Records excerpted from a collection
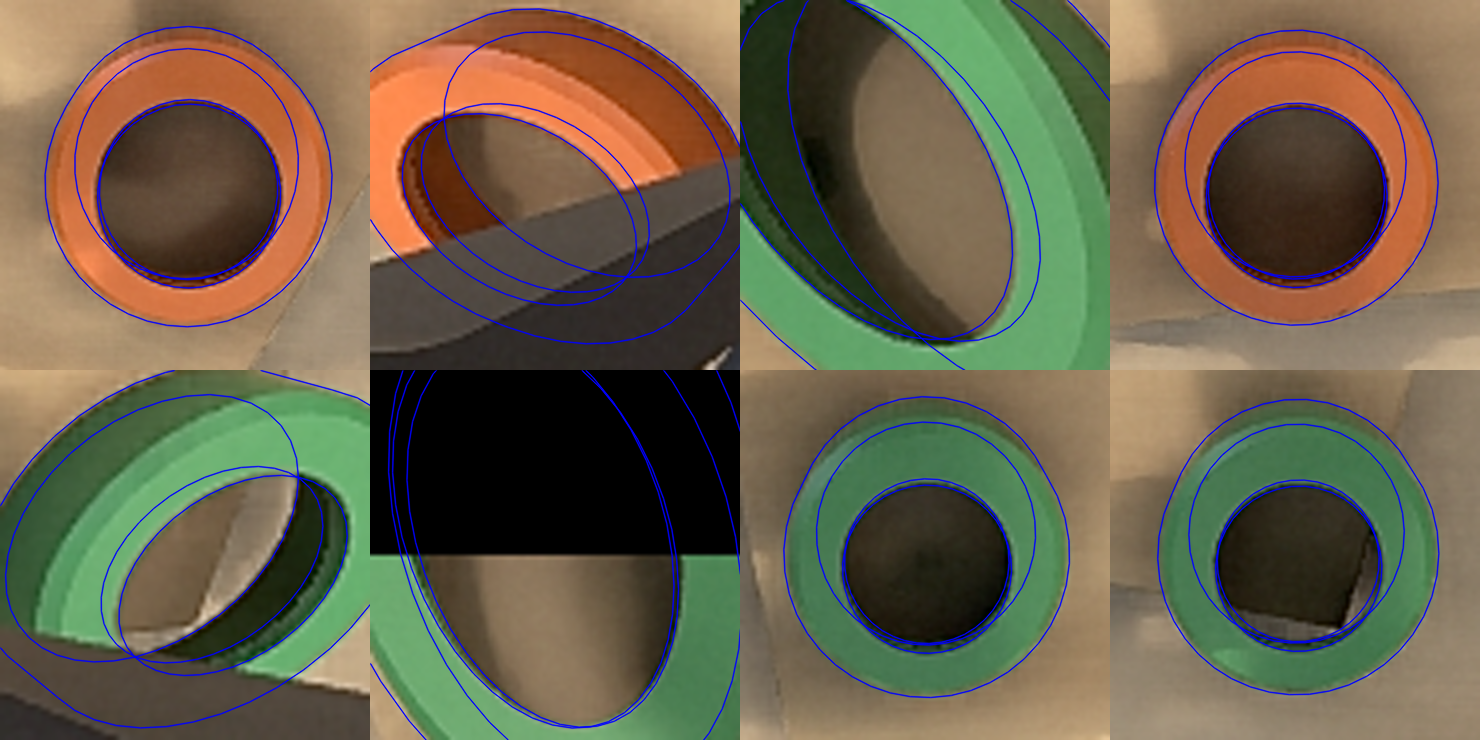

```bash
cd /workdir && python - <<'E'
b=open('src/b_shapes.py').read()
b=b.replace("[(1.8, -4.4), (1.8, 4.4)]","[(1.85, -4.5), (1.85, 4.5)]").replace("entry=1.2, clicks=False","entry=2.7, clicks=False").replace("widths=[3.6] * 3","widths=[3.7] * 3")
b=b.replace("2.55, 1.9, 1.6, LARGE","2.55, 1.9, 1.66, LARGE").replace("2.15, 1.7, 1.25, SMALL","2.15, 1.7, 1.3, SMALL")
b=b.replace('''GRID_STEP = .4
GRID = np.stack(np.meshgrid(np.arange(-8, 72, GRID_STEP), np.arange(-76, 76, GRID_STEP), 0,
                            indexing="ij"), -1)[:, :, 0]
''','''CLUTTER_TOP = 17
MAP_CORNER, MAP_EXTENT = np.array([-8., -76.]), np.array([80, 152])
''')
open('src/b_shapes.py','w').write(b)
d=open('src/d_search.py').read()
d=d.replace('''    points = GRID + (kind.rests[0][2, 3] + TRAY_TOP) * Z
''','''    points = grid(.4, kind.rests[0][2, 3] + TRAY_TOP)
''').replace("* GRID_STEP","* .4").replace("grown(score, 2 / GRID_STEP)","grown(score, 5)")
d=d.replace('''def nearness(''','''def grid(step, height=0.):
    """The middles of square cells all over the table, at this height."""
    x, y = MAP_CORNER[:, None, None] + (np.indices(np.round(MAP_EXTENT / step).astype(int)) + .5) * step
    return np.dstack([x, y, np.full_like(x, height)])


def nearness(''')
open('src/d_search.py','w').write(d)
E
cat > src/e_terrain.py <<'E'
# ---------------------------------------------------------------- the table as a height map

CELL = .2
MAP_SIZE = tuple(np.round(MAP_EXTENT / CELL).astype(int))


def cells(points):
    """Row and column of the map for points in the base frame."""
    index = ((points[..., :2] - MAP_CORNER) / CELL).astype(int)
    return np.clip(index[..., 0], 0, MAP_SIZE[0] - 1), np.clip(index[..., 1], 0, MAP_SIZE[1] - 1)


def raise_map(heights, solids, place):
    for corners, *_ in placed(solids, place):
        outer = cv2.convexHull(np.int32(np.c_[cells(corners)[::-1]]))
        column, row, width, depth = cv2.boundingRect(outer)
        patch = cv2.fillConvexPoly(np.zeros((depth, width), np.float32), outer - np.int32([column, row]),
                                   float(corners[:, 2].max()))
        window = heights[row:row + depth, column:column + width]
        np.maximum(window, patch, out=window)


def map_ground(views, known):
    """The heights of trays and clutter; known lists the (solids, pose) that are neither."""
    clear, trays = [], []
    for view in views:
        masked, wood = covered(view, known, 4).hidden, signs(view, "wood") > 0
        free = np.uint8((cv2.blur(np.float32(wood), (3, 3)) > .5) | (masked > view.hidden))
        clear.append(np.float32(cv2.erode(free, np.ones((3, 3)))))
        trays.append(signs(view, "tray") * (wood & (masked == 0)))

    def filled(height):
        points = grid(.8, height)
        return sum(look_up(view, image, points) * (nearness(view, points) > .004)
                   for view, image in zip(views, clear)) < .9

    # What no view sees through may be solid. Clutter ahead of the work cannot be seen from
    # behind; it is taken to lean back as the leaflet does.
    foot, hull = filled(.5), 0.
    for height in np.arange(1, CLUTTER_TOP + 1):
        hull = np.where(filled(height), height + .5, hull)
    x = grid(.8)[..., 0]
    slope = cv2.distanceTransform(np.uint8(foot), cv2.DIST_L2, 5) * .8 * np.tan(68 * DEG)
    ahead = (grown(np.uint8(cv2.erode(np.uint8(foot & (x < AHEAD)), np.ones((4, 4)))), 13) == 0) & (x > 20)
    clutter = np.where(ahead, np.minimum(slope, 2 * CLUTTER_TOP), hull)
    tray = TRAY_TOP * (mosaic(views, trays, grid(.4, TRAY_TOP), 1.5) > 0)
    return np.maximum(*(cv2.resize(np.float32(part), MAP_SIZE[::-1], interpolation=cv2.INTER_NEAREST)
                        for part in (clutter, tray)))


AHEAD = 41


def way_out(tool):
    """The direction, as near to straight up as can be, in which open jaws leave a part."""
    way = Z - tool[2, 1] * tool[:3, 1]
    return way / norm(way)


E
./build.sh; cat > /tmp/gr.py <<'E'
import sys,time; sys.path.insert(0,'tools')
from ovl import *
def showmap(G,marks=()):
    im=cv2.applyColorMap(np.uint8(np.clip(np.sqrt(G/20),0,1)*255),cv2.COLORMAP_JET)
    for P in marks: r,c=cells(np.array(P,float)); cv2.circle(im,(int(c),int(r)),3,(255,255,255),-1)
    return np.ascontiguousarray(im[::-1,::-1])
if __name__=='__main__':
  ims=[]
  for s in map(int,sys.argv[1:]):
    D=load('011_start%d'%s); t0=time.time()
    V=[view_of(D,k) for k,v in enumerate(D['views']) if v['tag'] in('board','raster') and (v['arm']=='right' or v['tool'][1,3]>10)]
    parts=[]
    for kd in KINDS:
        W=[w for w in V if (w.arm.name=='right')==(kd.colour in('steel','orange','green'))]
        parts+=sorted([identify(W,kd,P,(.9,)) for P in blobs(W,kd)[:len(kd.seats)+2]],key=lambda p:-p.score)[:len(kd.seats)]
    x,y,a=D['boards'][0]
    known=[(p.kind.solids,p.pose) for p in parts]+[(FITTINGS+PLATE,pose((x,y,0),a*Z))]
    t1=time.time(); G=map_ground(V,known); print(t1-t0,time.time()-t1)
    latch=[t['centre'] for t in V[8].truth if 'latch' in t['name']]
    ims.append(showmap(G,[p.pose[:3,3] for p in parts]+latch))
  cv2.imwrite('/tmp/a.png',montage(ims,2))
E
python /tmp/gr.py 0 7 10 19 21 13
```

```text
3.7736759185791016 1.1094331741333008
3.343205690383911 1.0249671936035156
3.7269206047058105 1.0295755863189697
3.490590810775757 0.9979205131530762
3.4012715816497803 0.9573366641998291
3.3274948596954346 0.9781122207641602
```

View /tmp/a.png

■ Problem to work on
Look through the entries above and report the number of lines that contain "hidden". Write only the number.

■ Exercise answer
2